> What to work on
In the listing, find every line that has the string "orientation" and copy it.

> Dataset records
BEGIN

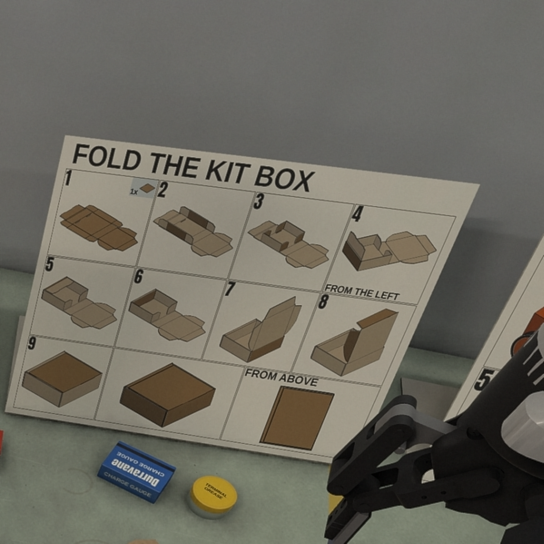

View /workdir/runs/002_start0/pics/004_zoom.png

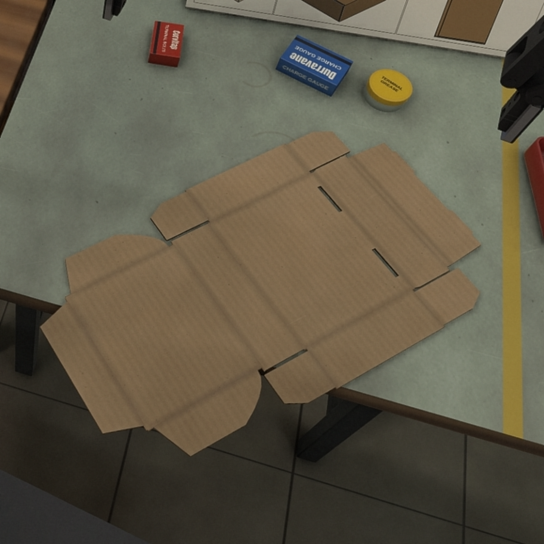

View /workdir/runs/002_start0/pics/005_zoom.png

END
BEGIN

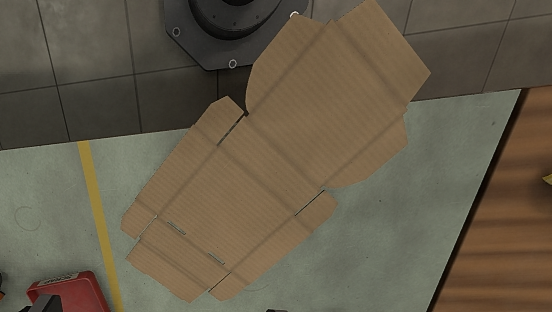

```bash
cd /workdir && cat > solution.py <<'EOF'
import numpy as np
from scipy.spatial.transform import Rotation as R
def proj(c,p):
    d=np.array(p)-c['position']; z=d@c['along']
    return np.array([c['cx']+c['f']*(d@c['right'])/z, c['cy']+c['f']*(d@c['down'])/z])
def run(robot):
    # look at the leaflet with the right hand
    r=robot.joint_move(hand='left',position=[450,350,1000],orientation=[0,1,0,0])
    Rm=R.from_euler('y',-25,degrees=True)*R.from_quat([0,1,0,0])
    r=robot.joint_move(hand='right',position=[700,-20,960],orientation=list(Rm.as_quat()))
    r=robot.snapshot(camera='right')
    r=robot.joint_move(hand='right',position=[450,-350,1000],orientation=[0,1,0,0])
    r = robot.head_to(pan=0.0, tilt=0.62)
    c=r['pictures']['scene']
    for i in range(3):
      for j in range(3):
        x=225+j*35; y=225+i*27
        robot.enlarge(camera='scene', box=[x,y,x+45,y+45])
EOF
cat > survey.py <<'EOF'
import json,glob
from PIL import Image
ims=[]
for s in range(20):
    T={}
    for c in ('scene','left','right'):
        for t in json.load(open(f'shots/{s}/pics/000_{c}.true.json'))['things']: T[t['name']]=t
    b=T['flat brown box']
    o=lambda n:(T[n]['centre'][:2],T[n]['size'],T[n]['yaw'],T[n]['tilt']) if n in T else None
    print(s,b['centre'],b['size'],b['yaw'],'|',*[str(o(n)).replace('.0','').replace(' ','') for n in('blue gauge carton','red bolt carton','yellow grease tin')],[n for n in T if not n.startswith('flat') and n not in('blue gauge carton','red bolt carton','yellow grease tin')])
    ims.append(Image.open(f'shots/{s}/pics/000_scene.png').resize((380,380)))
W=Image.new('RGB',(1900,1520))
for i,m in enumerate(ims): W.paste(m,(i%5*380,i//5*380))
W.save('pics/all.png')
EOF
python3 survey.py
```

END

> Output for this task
    r=robot.joint_move(hand='left',position=[450,350,1000],orientation=[0,1,0,0])
    r=robot.joint_move(hand='right',position=[700,-20,960],orientation=list(Rm.as_quat()))
    r=robot.joint_move(hand='right',position=[450,-350,1000],orientation=[0,1,0,0])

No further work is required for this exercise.